The Spindle Rebellion (Maleficent)

bissek

Well-Known Member
#1
The curse that Maleficent placed on Princess Aurora at her christening wasn't to torment Aurora. It wasn't even to torment Stefan about his daughter's fate. It was about spinning wheels.

To protect his only child from the curse, King Stefan ordered all spinning wheels in the kingdom confiscated and burned, thus setting in motion a calamity that a thief who conned his way onto the throne, and as such had no functional knowledge of economics, could ever anticipate. For the humble spinning wheel was far more important to the economy of a medieval society than Stefan realized.
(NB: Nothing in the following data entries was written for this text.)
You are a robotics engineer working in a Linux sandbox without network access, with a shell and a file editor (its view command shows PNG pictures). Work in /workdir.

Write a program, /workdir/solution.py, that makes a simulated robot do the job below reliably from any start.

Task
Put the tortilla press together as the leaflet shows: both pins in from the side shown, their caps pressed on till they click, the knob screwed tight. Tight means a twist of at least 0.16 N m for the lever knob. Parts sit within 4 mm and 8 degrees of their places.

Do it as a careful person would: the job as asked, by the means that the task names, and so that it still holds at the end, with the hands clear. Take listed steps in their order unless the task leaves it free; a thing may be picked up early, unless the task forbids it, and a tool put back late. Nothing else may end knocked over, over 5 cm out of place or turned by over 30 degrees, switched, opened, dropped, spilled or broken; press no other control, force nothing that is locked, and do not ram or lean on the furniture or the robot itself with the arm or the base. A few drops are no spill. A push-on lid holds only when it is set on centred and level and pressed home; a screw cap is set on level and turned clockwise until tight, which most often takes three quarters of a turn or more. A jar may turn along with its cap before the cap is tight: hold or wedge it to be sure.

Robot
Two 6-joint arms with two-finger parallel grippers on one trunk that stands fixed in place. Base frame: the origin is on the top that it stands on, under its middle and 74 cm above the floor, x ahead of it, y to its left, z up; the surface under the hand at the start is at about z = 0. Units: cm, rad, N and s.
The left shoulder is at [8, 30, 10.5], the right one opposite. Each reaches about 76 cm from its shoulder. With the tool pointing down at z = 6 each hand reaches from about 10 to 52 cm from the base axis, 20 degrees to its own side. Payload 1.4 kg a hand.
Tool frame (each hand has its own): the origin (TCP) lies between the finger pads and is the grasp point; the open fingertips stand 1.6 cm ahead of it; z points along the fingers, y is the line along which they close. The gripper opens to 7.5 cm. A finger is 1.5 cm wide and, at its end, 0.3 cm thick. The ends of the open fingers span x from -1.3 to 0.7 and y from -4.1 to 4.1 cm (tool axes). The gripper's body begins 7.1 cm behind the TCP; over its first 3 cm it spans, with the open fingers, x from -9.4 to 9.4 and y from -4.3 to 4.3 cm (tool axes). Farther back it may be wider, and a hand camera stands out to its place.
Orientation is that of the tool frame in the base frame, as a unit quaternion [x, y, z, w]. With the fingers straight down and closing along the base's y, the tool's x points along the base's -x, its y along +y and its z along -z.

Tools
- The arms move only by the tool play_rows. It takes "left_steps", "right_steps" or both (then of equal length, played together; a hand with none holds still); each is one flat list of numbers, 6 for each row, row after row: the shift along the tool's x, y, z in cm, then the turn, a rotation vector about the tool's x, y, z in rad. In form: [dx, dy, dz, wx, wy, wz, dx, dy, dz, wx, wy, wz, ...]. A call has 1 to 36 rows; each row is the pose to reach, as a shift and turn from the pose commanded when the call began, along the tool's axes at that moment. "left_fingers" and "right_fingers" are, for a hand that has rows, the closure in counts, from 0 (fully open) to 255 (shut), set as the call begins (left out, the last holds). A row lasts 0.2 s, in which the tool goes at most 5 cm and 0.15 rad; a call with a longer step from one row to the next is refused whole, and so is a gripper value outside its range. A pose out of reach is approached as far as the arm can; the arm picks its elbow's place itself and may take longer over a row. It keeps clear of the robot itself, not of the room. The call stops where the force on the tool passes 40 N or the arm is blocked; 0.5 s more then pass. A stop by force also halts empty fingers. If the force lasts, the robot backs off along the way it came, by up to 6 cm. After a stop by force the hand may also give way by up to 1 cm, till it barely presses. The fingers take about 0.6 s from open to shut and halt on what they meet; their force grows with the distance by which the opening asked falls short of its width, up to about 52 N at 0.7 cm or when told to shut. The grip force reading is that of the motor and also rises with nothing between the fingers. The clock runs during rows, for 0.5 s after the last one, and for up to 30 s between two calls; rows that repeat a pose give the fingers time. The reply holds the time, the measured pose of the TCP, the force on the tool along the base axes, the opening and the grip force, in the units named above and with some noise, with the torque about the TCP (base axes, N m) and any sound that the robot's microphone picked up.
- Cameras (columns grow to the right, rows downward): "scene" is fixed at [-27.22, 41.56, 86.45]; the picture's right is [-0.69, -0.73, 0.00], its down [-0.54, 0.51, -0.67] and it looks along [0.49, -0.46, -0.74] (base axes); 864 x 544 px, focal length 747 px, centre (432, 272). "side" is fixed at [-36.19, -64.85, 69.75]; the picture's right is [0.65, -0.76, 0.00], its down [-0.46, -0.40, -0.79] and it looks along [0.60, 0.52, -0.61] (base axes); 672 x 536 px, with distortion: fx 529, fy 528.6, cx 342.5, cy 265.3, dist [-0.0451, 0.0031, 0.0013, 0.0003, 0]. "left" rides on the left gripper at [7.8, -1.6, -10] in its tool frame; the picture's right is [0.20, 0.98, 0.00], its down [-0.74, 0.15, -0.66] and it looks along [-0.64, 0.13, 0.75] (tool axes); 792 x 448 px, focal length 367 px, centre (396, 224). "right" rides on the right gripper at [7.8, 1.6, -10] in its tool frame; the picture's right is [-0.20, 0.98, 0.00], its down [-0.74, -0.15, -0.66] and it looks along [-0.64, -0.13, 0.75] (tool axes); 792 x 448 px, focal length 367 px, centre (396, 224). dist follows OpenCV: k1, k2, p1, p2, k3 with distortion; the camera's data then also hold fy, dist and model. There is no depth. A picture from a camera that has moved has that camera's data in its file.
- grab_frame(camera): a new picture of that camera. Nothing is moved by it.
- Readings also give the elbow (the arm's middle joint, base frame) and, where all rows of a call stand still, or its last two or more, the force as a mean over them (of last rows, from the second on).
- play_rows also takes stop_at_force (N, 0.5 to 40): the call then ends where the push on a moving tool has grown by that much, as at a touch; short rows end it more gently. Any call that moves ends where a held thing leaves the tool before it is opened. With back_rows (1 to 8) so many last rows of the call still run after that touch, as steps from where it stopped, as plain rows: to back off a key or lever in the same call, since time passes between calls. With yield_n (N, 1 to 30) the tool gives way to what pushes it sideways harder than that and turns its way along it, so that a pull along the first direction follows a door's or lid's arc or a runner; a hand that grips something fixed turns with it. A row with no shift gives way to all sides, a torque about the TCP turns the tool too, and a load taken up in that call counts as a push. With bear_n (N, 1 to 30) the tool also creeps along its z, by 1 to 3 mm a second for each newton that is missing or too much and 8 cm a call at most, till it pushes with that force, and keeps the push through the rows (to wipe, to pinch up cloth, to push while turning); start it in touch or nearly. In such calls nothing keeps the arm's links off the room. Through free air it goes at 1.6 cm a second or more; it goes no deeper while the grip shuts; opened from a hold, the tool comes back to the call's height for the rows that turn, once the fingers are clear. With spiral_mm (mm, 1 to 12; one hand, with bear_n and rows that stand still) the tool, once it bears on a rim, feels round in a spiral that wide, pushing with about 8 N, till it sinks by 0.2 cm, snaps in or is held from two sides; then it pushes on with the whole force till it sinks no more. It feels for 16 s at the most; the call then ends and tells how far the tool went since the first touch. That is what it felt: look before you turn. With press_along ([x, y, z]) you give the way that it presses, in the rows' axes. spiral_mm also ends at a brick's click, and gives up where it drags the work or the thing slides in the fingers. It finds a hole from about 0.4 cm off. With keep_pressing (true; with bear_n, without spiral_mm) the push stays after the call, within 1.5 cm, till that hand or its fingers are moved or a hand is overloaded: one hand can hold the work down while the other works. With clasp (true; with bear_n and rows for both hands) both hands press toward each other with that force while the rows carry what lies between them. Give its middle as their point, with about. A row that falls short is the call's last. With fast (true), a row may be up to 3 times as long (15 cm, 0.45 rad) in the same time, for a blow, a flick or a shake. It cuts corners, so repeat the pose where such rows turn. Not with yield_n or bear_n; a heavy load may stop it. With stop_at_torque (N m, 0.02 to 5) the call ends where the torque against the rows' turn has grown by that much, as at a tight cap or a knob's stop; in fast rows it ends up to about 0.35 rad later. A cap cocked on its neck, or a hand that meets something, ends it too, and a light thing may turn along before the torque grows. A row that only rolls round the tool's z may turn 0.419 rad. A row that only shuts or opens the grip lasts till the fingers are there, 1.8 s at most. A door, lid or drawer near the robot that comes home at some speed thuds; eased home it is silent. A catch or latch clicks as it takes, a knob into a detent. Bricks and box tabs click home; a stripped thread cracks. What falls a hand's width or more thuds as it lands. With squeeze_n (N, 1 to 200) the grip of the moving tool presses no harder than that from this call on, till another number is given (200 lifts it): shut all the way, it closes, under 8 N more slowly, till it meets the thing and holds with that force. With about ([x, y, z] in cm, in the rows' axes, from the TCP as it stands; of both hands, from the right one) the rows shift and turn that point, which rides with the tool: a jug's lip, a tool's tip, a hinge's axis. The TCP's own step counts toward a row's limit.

For starters, spinning thread was primary source of income for most unmarried women (This is why women who never marry are sometimes referred to as spinsters). All of these women one day find soldiers seizing and destroying the tools of their trade, stripping them of their livelihoods. Then there were the farmers and shepherds. With nobody spinning thread, the bottom abruptly dropped out of the wool and flax markets for anyone who didn't live close enough to the border to make it possible to affordably sell it in another country, bankrupting those whose incomes depended on those goods. Then the skilled craftsmen started to feel the consequences.

Without spinning wheels, there is no thread. Without thread, the weavers cannot make cloth, the tailors cannot make clothing, and the cobblers cannot make shoes and boots. With the domestic production of thread cut to zero, those craftsmen who cannot afford to import thread from neighboring countries go out of business, and those that can must increase their prices to cover the added expense, making clothing more expensive than many people can afford, especially since many farmers, shepherds and spinsters just got forced out of business themselves. Within a year or two, the kingdom's textile industry has completely collapsed.

And the effective ban on producing thread goes on for years. The average citizen becomes less and less able to mend, patch or replace damaged or worn out clothing. Stefan's kingdom becomes known as the 'Threadbare Moors', a nation that cannot afford to clothe itself.

Eventually, the people decide they've had enough. They're tired of wearing outgrown, worn out clothing for the sake of a princess that nobody has seen since shortly before her birth. Far too many of their own children have frozen to death because they couldn't afford new blankets because of the King's idiotic decree.

By the time Aurora reaches her sixteenth birthday, she might not be a princess anymore.
 

Prince Charon

Well-Known Member
#2
The spinning wheel is not the only means of spinning thread, though. Long before there were spinning-wheels, there were distaffs, from which the term 'the distaff sex' comes. Before there were distaffs, there was hand spinning.

Of course, distaffs and hand spinning are less efficient, but not so much less as to create the disaster you depict - though a rebellion is still plausible.